À la suite de la Révolution française de 1789, des milliers de Français qui ne reconnaissaient pas le nouveau pouvoir ont été contraints de quitter leur patrie. Cependant, tous n'étaient pas prêts à passer le reste de leur vie dans un pays étranger.

Certains partisans de la monarchie en France avaient l'intention de restaurer la dynastie des Bourbons les armes à la main. Leurs détachements affluaient dans les armées des puissances européennes, luttant contre les révolutionnaires français. La plus efficace de ces unités était le corps royaliste émigré du prince Louis-Joseph de Bourbon de Condé.

Pendant des années, les troupes de Condé ont combattu la France révolutionnaire aux côtés de l’Autriche.

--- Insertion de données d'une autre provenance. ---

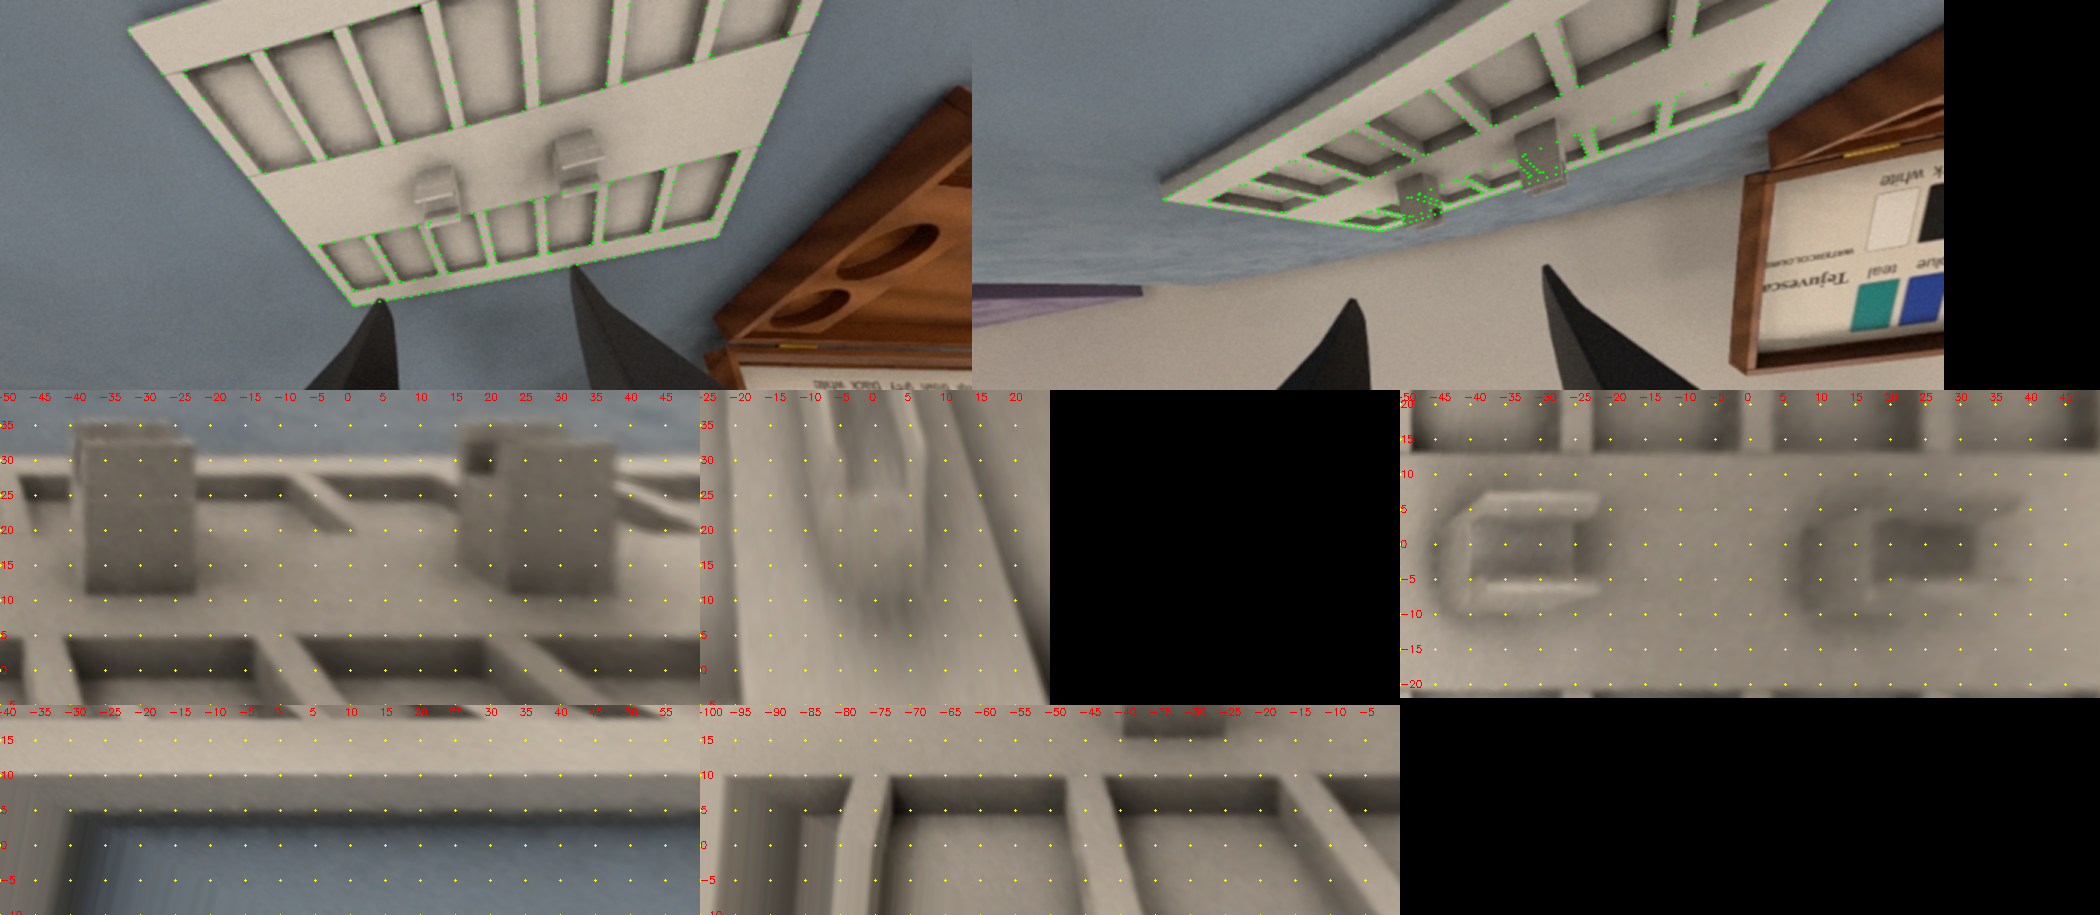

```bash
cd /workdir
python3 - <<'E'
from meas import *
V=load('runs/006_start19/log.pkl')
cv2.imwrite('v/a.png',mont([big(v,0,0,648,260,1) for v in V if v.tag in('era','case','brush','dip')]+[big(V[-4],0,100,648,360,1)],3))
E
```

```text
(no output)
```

Cependant, après la défaite de cette dernière et son retrait de la guerre en 1797, les royalistes se sont retrouvés à la croisée des chemins, ne sachant pas avec qui ils pouvaient désormais s’unir et où ils pouvaient se protéger.

L'empereur de Russie Paul Ier a tendu la main aux émigrés et, en accord avec le roi de France en exil, Louis XVIII, adopté l’unité au service de la Russie. Louis XVIII lui-même a obtenu l'asile en Russie.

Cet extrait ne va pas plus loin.